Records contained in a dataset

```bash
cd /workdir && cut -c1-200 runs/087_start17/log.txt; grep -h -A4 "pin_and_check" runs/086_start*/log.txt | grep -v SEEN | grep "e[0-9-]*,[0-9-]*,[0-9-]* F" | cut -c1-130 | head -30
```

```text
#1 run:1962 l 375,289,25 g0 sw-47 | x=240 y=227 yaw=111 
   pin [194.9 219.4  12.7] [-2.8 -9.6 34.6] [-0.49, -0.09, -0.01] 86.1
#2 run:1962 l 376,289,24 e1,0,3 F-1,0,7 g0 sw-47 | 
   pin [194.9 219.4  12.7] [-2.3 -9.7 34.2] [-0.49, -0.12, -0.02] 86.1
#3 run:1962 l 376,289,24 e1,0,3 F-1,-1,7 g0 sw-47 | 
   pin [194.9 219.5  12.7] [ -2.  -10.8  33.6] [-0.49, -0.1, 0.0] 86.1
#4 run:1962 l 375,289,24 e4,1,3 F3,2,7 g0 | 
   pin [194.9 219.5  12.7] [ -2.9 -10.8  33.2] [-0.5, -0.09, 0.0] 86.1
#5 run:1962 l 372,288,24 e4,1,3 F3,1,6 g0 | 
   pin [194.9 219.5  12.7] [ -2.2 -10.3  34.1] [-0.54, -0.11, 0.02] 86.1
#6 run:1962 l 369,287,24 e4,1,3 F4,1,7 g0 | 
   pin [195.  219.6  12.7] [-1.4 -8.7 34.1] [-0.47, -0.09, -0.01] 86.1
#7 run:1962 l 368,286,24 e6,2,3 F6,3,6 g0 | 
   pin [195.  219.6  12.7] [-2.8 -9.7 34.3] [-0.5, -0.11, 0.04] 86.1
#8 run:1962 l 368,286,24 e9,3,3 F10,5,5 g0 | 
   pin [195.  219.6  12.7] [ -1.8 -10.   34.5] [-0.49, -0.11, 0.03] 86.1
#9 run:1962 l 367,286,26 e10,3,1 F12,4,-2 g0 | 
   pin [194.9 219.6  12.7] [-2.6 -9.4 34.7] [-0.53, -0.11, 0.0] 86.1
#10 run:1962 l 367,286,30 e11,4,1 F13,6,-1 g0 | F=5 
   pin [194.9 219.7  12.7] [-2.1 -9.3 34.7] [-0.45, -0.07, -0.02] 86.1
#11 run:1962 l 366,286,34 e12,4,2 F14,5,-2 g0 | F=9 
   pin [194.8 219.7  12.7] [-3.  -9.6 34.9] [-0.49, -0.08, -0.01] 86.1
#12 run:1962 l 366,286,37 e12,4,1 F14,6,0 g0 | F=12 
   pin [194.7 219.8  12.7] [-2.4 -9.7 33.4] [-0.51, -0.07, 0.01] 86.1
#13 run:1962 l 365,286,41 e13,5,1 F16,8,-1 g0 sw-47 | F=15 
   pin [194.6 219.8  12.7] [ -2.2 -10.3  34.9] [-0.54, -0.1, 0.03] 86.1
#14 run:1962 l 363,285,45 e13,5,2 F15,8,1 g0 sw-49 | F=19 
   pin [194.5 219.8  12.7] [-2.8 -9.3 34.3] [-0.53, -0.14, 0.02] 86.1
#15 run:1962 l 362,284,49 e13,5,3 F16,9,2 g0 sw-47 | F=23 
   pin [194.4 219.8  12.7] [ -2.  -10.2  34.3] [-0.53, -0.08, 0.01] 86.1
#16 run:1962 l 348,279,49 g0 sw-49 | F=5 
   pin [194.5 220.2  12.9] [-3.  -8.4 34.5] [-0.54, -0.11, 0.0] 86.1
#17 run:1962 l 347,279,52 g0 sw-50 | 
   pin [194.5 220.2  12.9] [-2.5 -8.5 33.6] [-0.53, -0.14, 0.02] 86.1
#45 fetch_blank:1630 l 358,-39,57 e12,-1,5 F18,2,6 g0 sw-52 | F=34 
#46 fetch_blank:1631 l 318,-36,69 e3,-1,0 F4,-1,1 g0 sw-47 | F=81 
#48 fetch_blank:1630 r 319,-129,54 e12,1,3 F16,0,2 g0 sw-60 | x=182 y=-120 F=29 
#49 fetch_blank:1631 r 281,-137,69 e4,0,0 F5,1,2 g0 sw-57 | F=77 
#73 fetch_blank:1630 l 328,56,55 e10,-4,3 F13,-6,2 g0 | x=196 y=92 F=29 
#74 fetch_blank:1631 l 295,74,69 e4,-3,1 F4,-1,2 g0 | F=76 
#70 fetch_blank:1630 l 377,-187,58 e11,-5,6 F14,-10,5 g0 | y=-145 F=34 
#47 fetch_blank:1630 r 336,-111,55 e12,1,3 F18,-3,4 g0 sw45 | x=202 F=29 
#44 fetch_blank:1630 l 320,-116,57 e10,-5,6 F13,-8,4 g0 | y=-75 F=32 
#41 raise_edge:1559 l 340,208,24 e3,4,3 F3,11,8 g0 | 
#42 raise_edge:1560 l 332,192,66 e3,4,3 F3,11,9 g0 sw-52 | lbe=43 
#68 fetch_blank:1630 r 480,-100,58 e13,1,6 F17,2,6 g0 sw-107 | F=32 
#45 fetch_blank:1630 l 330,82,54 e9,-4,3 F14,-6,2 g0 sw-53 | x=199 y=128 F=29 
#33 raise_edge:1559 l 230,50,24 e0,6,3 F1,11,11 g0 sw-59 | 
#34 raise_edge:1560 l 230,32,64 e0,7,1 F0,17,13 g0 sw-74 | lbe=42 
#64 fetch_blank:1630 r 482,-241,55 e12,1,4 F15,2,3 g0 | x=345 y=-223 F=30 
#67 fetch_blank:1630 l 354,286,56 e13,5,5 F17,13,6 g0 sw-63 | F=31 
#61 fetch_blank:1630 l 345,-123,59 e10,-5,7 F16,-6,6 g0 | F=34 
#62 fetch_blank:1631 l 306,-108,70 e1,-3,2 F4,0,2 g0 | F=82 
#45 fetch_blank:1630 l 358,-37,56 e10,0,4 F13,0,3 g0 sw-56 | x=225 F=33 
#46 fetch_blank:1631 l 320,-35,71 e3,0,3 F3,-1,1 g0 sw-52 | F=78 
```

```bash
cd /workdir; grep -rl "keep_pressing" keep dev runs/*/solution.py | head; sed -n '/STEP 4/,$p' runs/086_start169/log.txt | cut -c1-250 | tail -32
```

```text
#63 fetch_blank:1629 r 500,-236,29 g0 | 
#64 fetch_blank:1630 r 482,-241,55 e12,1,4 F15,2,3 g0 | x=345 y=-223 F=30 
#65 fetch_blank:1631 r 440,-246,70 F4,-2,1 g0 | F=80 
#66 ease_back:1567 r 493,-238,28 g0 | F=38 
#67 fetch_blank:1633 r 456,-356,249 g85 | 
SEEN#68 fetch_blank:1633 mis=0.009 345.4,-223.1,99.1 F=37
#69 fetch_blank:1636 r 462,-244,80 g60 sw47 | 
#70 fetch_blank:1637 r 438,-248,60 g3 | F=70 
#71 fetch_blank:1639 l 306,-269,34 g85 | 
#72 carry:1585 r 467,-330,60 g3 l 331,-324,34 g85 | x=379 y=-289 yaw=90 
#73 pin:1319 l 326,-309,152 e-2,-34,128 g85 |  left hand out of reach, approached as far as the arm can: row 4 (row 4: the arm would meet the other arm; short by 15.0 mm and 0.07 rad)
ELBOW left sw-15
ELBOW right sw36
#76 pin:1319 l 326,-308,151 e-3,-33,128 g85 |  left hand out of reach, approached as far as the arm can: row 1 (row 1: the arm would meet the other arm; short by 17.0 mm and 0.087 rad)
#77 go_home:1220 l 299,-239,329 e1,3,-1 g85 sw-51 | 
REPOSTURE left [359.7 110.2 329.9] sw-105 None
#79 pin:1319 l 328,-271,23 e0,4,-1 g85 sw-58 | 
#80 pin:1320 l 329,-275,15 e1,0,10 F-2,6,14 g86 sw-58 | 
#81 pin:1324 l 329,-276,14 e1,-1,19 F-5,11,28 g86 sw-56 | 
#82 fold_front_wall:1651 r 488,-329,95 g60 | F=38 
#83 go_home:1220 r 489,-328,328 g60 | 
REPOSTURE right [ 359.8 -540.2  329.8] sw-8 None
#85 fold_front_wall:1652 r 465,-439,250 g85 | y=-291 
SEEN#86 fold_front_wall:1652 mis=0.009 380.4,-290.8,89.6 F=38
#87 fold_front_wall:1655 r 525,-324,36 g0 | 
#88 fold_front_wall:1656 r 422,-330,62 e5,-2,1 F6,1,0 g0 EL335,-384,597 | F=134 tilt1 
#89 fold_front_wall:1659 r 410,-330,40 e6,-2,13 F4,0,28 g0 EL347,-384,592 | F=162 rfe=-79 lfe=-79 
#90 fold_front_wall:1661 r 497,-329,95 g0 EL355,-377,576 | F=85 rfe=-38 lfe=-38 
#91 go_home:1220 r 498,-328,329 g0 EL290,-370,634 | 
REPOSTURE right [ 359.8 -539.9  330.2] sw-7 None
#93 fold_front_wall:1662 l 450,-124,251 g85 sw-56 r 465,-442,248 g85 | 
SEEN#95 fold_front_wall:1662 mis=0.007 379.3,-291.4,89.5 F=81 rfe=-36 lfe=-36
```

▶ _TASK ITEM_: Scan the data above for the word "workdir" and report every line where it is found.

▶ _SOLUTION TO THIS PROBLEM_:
cd /workdir && cut -c1-200 runs/087_start17/log.txt; grep -h -A4 "pin_and_check" runs/086_start*/log.txt | grep -v SEEN | grep "e[0-9-]*,[0-9-]*,[0-9-]* F" | cut -c1-130 | head -30
cd /workdir; grep -rl "keep_pressing" keep dev runs/*/solution.py | head; sed -n '/STEP 4/,$p' runs/086_start169/log.txt | cut -c1-250 | tail -32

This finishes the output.